O poeta irlandês W.B Yeats dizia que “da luta do homem com outros surge a retórica; da luta do homem consigo mesmo nasce a poesia.”[i] Mas Bernanos mostrou que Yeats estava errado. Para o romancista francês, da luta do homem consigo mesmo nasce a Fé. A verdadeira Fé.  Fé como a do Padre de Ambricourt, que, no Diário de um Pároco de Aldeia,  a despeito de sua precária saúde, de seu vício alcoólico e de sua baixa auto-estima, consegue salvar a alma da Condessa Omer, mãe da ardilosa Chantal, fazendo-a perdoar o seu infiel marido (o Conde Omer) e a sua egocêntrica filha, além de reconciliá-la com Deus, de quem se afastou desde a morte do seu bebê.  Fé como a do Cura Donissan – personagem central do romance Sol de Satã[ii], que, durante caminhada através de uma estrada rural (estrada que bem pode simbolizar a nossa jornada na Terra, este vale de lágrimas) trava duríssima batalha com o demônio, subjugando-o. Como São Miguel Arcanjo, embora infinitamente menos poderoso, Donissan consegue realizar o mais difícil dos milagres, que é o de derrotar o “príncipe deste mundo” (João 16:11).

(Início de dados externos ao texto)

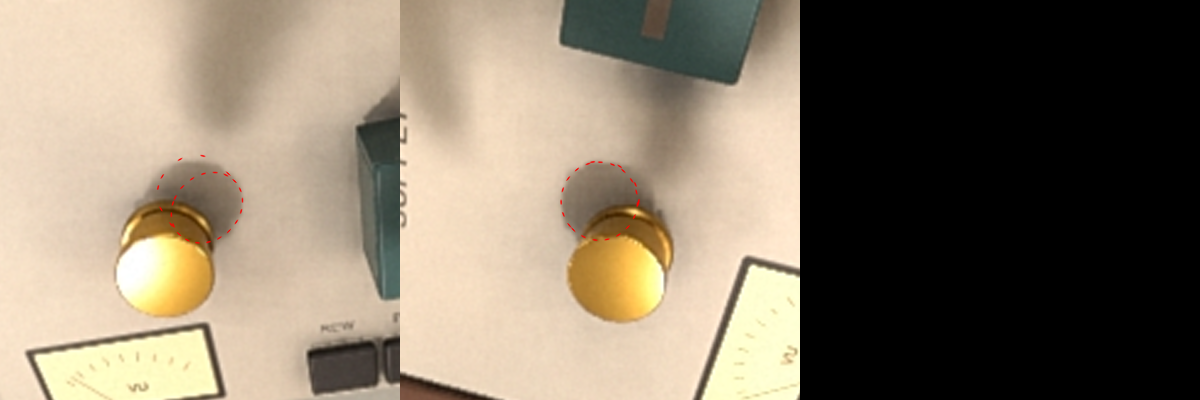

Eis por que, mesmo não tendo conseguido ressuscitar a pequena criança do vilarejo, Donissan foi considerado santo pelos habitantes de Lumbres.

O cristianismo de Bernanos não é cor-de-rosa, mas cinzento. Embora seja de um cinza luminoso, como o das nuvens que encobrem o sol durante a aurora. É obra atemporal, embora nos faça mergulhar num “tempo de homens partidos”[iii]. É uma espécie de Profissão de Fé dirigida a uma humanidade que, por depositar muita fé em si mesma, fez do séc. 20 o período mais sangrento da História. Tempo em que os homens, por virarem as costas para Deus, cometeram a mais terrível das atrocidades, pois que “o pecado contra a esperança – [escreve Bernanos[iv]] é o mais mortal de todos, e talvez o mais bem acolhido, o mais acariciado. (…) É o mais rico dos elixires do demônio, sua ambrósia”. Sendo assim, como bem observou o ensaísta Alceu Amoroso Lima, a obra de Bernanos é uma “cruzada espiritual para restaurar o sentido da honra no homem moderno”, honra que só será restaurada com o soerguimento das grandes religiões.


[i] Cf. YEATS, W.B. Per amica silentia lunae. New York: The Macmillan Company, 1918, p. 30.

[ii] Cf. BERNANOS, Georges. Sol de Satã. Rio de Janeiro: Livraria Agir Editôra, 1947.

[iii] Cf. ANDRADE, Carlos Drummond de. Antologia Poética. Rio de Janeiro: Record, 2001, p. 160.

[iv] Cf. BERNANOS, Georges. Diário de um Pároco de Aldeia. Rio de Janeiro: Livraria Agir Editôra, 1946, p. 109.